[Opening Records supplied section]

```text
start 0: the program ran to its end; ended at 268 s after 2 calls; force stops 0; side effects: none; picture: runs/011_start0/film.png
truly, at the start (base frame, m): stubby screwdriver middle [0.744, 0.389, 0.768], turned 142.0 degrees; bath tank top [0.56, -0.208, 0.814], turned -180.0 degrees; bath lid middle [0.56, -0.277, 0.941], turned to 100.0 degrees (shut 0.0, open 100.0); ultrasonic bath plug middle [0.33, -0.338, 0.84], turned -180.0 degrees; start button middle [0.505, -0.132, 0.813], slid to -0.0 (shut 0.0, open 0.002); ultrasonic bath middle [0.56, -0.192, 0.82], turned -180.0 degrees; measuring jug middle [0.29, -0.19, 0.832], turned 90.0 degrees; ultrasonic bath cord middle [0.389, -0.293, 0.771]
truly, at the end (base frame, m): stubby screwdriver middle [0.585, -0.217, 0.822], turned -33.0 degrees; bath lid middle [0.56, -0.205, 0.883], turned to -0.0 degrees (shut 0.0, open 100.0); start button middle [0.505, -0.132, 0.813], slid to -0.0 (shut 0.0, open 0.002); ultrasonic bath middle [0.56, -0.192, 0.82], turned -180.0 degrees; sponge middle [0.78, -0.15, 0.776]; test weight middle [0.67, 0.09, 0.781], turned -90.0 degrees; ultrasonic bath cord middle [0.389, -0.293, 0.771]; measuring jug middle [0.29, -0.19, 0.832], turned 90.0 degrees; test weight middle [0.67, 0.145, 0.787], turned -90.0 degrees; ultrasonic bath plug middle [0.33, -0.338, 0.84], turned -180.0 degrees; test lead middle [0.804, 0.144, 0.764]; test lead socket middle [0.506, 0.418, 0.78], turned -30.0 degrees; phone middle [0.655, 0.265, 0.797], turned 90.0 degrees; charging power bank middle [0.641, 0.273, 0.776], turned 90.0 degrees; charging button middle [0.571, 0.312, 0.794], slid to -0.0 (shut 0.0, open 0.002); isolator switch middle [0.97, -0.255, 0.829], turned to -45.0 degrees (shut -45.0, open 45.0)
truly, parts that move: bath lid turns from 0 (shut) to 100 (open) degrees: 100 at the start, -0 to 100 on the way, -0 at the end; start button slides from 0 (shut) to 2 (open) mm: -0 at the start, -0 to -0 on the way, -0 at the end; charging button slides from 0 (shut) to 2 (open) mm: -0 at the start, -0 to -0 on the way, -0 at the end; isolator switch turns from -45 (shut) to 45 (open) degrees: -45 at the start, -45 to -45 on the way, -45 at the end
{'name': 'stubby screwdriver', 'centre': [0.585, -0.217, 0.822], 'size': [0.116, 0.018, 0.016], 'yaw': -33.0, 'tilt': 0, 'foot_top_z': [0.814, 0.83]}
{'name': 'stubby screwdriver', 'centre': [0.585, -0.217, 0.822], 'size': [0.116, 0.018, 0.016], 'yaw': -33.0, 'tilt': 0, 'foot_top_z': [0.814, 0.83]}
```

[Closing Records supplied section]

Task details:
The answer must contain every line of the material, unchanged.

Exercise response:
```text
start 0: the program ran to its end; ended at 268 s after 2 calls; force stops 0; side effects: none; picture: runs/011_start0/film.png
truly, at the start (base frame, m): stubby screwdriver middle [0.744, 0.389, 0.768], turned 142.0 degrees; bath tank top [0.56, -0.208, 0.814], turned -180.0 degrees; bath lid middle [0.56, -0.277, 0.941], turned to 100.0 degrees (shut 0.0, open 100.0); ultrasonic bath plug middle [0.33, -0.338, 0.84], turned -180.0 degrees; start button middle [0.505, -0.132, 0.813], slid to -0.0 (shut 0.0, open 0.002); ultrasonic bath middle [0.56, -0.192, 0.82], turned -180.0 degrees; measuring jug middle [0.29, -0.19, 0.832], turned 90.0 degrees; ultrasonic bath cord middle [0.389, -0.293, 0.771]
truly, at the end (base frame, m): stubby screwdriver middle [0.585, -0.217, 0.822], turned -33.0 degrees; bath lid middle [0.56, -0.205, 0.883], turned to -0.0 degrees (shut 0.0, open 100.0); start button middle [0.505, -0.132, 0.813], slid to -0.0 (shut 0.0, open 0.002); ultrasonic bath middle [0.56, -0.192, 0.82], turned -180.0 degrees; sponge middle [0.78, -0.15, 0.776]; test weight middle [0.67, 0.09, 0.781], turned -90.0 degrees; ultrasonic bath cord middle [0.389, -0.293, 0.771]; measuring jug middle [0.29, -0.19, 0.832], turned 90.0 degrees; test weight middle [0.67, 0.145, 0.787], turned -90.0 degrees; ultrasonic bath plug middle [0.33, -0.338, 0.84], turned -180.0 degrees; test lead middle [0.804, 0.144, 0.764]; test lead socket middle [0.506, 0.418, 0.78], turned -30.0 degrees; phone middle [0.655, 0.265, 0.797], turned 90.0 degrees; charging power bank middle [0.641, 0.273, 0.776], turned 90.0 degrees; charging button middle [0.571, 0.312, 0.794], slid to -0.0 (shut 0.0, open 0.002); isolator switch middle [0.97, -0.255, 0.829], turned to -45.0 degrees (shut -45.0, open 45.0)
truly, parts that move: bath lid turns from 0 (shut) to 100 (open) degrees: 100 at the start, -0 to 100 on the way, -0 at the end; start button slides from 0 (shut) to 2 (open) mm: -0 at the start, -0 to -0 on the way, -0 at the end; charging button slides from 0 (shut) to 2 (open) mm: -0 at the start, -0 to -0 on the way, -0 at the end; isolator switch turns from -45 (shut) to 45 (open) degrees: -45 at the start, -45 to -45 on the way, -45 at the end
{'name': 'stubby screwdriver', 'centre': [0.585, -0.217, 0.822], 'size': [0.116, 0.018, 0.016], 'yaw': -33.0, 'tilt': 0, 'foot_top_z': [0.814, 0.83]}
{'name': 'stubby screwdriver', 'centre': [0.585, -0.217, 0.822], 'size': [0.116, 0.018, 0.016], 'yaw': -33.0, 'tilt': 0, 'foot_top_z': [0.814, 0.83]}
```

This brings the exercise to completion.